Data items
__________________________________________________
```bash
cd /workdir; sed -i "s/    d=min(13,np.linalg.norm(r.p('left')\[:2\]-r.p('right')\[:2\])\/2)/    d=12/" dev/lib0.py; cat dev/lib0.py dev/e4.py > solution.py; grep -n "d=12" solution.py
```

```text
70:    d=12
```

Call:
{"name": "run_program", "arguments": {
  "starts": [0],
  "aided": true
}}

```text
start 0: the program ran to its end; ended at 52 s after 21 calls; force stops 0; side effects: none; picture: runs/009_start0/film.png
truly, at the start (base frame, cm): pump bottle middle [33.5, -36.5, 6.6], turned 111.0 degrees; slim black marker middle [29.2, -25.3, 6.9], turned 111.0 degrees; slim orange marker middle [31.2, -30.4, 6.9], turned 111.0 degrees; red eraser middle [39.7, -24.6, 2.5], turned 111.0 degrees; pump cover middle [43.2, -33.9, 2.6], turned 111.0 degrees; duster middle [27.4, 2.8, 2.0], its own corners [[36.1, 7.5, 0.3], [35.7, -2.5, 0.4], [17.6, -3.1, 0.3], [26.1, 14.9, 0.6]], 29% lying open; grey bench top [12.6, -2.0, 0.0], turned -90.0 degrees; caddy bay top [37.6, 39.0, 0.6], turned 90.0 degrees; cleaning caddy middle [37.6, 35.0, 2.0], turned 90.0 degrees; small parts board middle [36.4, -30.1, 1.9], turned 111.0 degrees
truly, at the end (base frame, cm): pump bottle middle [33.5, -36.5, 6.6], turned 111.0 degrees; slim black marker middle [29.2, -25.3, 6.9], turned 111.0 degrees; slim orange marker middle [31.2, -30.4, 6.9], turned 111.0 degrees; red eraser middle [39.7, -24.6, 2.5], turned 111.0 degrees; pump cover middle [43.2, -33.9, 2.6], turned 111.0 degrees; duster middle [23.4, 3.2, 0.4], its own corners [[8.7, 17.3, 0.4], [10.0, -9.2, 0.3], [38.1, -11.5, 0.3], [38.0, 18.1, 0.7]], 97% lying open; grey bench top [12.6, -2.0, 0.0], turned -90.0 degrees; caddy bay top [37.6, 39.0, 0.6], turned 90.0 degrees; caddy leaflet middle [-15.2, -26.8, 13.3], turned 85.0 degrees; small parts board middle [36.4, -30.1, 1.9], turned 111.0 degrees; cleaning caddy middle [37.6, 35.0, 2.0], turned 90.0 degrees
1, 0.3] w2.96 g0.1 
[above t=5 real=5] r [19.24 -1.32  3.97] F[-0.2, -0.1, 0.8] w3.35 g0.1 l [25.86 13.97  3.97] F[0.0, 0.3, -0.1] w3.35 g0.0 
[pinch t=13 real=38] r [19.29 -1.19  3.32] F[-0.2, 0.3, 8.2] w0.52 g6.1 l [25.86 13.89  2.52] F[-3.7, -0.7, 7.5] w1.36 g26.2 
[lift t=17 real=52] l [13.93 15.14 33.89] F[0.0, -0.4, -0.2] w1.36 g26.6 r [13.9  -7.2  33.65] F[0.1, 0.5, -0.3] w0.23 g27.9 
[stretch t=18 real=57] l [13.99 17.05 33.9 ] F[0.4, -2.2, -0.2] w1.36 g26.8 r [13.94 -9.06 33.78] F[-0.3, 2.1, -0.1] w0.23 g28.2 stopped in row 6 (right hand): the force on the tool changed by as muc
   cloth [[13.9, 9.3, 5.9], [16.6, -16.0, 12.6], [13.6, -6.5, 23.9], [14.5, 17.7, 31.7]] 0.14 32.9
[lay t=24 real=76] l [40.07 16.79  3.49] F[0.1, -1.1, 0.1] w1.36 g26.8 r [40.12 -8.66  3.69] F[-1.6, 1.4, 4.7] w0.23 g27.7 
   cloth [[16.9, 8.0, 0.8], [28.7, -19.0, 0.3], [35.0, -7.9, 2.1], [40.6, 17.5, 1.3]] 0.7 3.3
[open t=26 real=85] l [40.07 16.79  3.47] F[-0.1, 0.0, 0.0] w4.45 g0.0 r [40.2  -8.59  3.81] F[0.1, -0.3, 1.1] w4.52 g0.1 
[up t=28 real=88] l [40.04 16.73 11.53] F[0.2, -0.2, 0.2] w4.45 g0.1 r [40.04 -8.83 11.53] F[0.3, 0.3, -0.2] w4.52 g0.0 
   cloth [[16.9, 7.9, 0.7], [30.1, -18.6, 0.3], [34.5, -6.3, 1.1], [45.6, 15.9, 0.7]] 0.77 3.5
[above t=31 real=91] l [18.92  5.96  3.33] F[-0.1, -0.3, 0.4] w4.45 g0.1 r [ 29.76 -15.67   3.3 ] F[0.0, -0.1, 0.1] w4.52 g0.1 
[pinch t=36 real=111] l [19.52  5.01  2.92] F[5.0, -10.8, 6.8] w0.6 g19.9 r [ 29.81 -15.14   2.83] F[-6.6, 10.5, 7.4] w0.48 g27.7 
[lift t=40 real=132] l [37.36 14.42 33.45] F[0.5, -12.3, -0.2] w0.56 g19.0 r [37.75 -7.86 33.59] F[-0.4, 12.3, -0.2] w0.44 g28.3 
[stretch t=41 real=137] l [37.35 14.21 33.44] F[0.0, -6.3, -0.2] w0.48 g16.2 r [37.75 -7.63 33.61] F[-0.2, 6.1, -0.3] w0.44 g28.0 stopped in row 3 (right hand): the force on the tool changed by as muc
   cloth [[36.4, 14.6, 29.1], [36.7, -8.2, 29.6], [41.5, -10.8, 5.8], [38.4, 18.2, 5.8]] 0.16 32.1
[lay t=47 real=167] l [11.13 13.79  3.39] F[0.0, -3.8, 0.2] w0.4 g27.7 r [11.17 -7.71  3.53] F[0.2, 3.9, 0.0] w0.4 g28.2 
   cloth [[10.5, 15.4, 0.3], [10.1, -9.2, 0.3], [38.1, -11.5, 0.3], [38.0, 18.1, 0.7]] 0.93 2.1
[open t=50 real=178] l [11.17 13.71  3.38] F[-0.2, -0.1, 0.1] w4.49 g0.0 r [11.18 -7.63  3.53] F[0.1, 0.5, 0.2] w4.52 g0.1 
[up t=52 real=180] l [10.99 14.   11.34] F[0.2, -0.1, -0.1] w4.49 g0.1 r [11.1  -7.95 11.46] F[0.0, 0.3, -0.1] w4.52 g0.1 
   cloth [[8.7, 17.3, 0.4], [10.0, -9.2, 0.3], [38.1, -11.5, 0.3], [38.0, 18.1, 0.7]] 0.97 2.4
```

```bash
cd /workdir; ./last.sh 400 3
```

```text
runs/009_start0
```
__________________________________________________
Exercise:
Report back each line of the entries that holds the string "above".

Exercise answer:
[above t=5 real=5] r [19.24 -1.32  3.97] F[-0.2, -0.1, 0.8] w3.35 g0.1 l [25.86 13.97  3.97] F[0.0, 0.3, -0.1] w3.35 g0.0 
[above t=31 real=91] l [18.92  5.96  3.33] F[-0.1, -0.3, 0.4] w4.45 g0.1 r [ 29.76 -15.67   3.3 ] F[0.0, -0.1, 0.1] w4.52 g0.1 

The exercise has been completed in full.